Bendera Inggris, Jerman dan Perancis (Troika Eropa0

Sikap ini menunjukkan bahwa dalam hati pihak Eropa memiliki tuntutan yang sama dengan Washington terhadap Iran, tetapi secara lahiriah berusaha menampakkan dirinya bersikeras mempertahankan JCPOA. Sekalipun demikian, pihak Eropa sekarang berada di persimpangan jalan untuk memenuhi komitmen mereka atau bergabung dengan AS.
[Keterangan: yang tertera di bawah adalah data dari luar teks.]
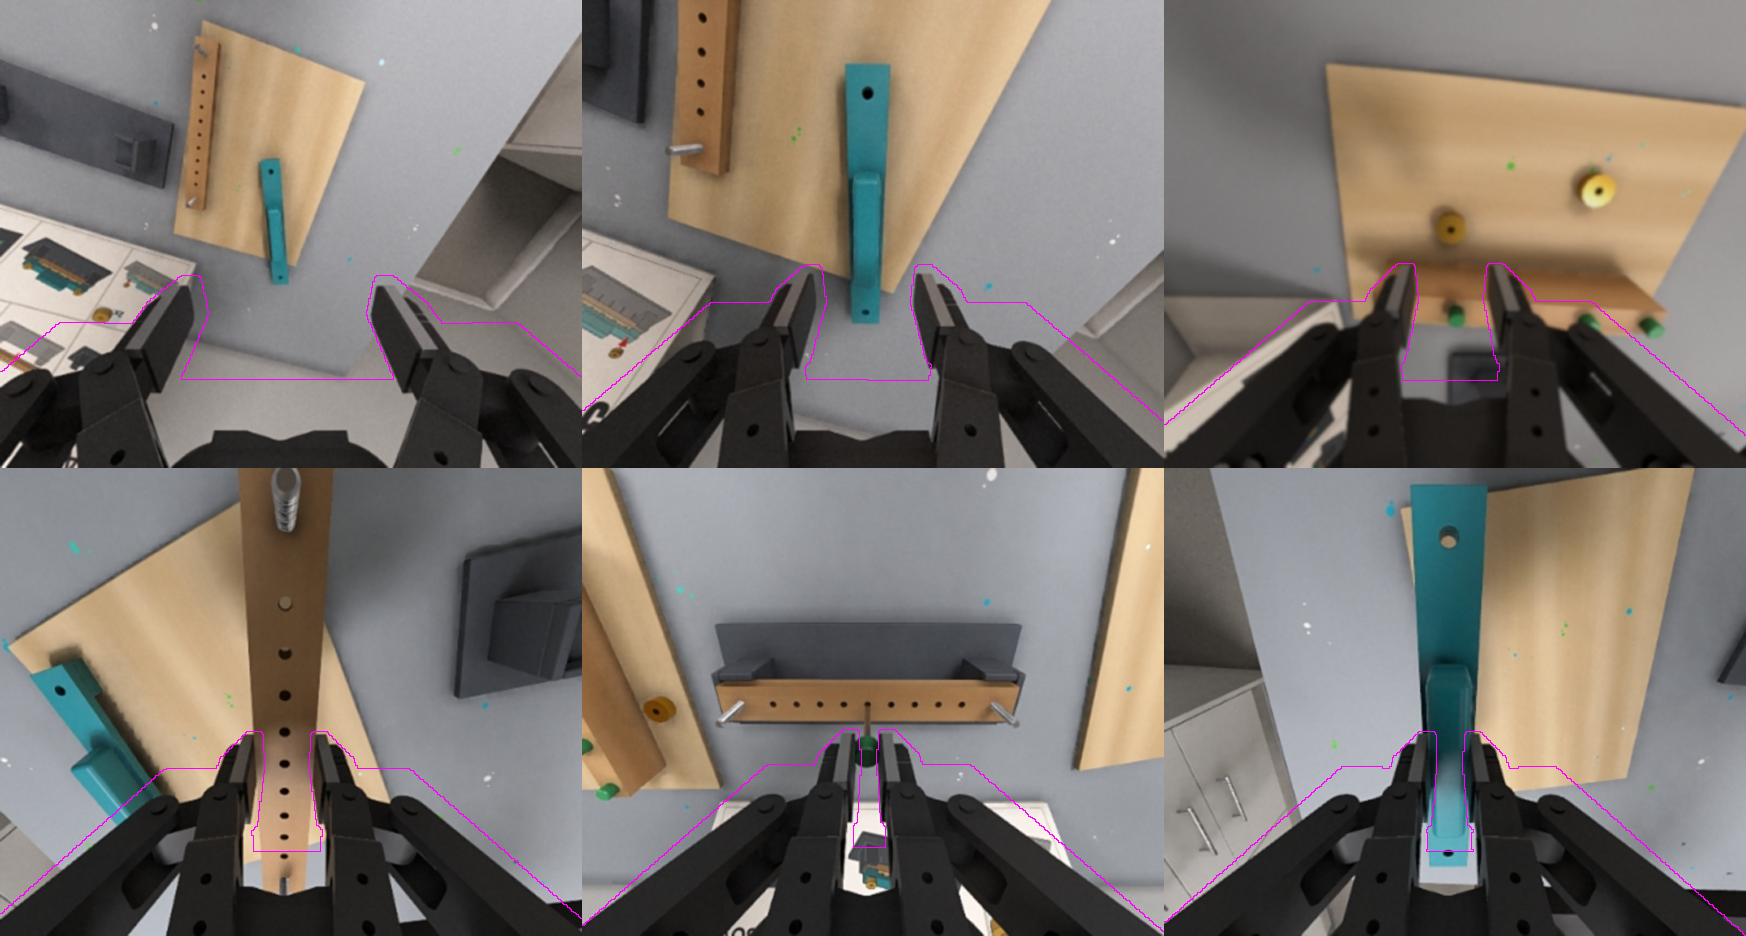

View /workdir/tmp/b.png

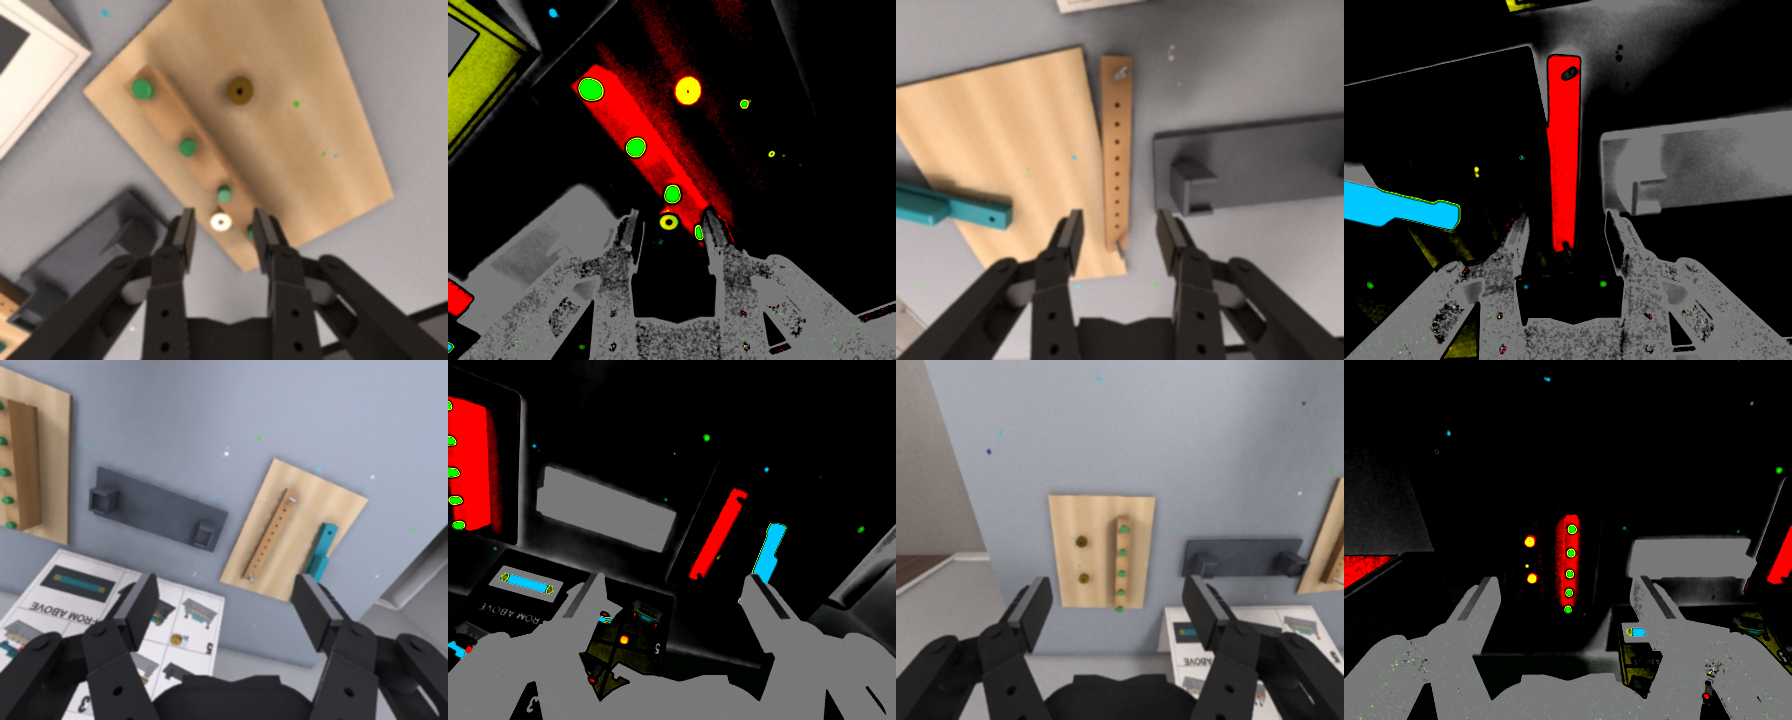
Jika pihak Eropa benar-benar ingin mempertahankan JCPOA, sebagai ganti dari mengejar mekanisme penyelesaian sengketa JCPOA, mereka harus memenuhi kewajibannya, khususnya terkait implementasi yang efektif dari mekanisme khusus interaksi keuangan dan bisnis dengan Iran yang disebut INSTEX.